There are several alternate endings to the movie, which don't appear on any of the video releases, but are the same in both the novelization and the graphic novel.

  • In both media, De Nomolos ends up being killed by the exploding heads of the Evil Bill and Ted. He ends up in hell, where he spends all eternity with the Evil Bill and Ted.
  • There's also at least one scene which appears in the promo trailer for the movie, as well as the novel and graphic novel. When Bill and Ted end up in Hell after their exorcism at the hands of Missy, they initially arrive in Hell and start having to break rocks (this part also is in the "Reaper" song at the end of the movie/soundtrack). In it, a Demon pulls a rat out of its mouth, at which point Ted exclaims that he knew a guy who "got one of those in a bucket of chicken once."

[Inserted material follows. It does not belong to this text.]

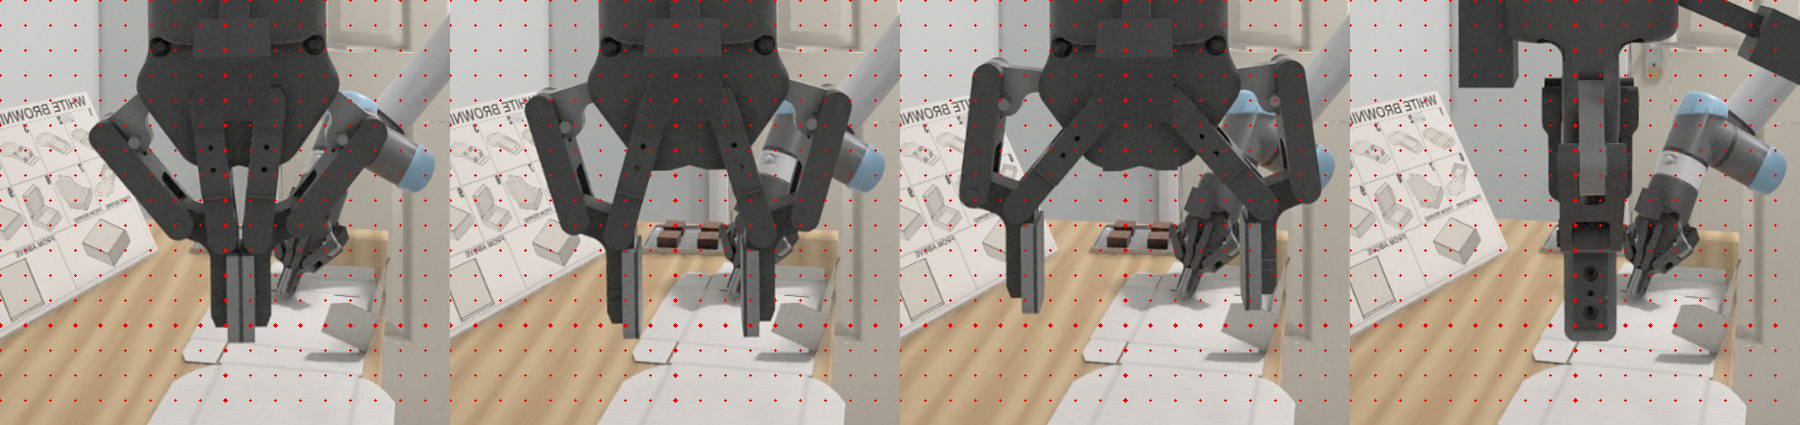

In Vai's "Reaper" this is the part where the following lines happen:

"Dude, I totally broke a rock!"

"Excellent!"

"Y'know, I kinda like this!"

  • An alternate scene where evil Bill and Ted reveal to Joanna and Elizabeth their secret by unzipping their faces and torso and introduce that one is the evil version of the other.
  • Another such scene has the Evil Bill and Ted using a set of canisters from their chests to produce real-world versions of the monsters from Bill and Ted's personal Hells (the Easter Rabbit, Granny S. Preston Esq. and Colonel Oats) and prevent them from getting to the concert. These three chase Bill, Ted, the Reaper and Station down just after they collect the parts for the Good Robot Usses, and Bill and Ted realize that they have to face their fears to defeat them. In the comic book version, Bill finally kisses his grandmother, Ted phones his little brother and confesses to stealing the candy, and the pair manage to bring out Oats' sensitive side, causing each of them to vanish. In the filmed version, the pair simply refuse to show their fear, which causes the monsters to shrink into nothingness. Although this scene never takes place in the finished film, it is foreshadowed by the evil robots (they say "Good luck getting to the concert" even though they make no effort to stop them).
  • Finally, in the original version of the climax, Evil Bill and Ted repeatedly kill Bill and Ted after the Good Robot Usses run off. Bill and Ted force the Reaper to bring them back each time, citing the number of games they beat him at while in Hell. Part of this scene (Bill and Ted being flung across the stage) made it into the theatrical trailer.
  • One scene did manage to be restored for the 1996 TBS television broadcast. This was a light hearted moment that occurs as soon as Station starts to work on "the good robot Bill and Ted" while they were on their way to the Battle of The Bands. Death switches seats with Ted and confronts Bill with the belief that he is unappreciated. Bill tries to pep talk Death by telling him it's not true, but Death is not buying it. So Bill makes it up to him by giving him a stick of gum. Death puts the gum in his mouth, wrapper and all, and immediately spits it out, replying "I don't like gum". As of this writing, this is the only deleted scene to be shown in full.

Marvel Comics adaptation

To coincide with the release of the movie, Marvel Comics released a one-shot comic book adaptation of the movie, hiring Evan Dorkin to adapt the screenplay and pencil the art (Fabian Nicieza admired Dorkin's work on Pirate Corp$!) with Stephen DeStafano, Marie Severin and Ron Boyd as inkers. Like Archie Goodwin's adaptation of A New Hope, Dorkin worked from the original script, which included many of the deleted scenes, and portrayed Death as the archetypal skeletal figure. Due to the popularity of the comic, Marvel commissioned a spin-off series, Bill and Ted's Excellent Comic Book, which kept the talents of Dorkin, Destafano and Severin. The series ran for 12 issues.

Trivia

One of the bands they competed against in the Battle of the Bands was real-life California band Primus, led by Les Claypool. The song Wyld Stallyns performs at the competition was "God Gave Rock 'n Roll To You", which in real life was originally performed by Argent, and later covered by KISS. It was the KISS version of the song that was used in the actual movie, albeit with a more elaborate intro. The introduction to this song is played in the film by Steve Vai.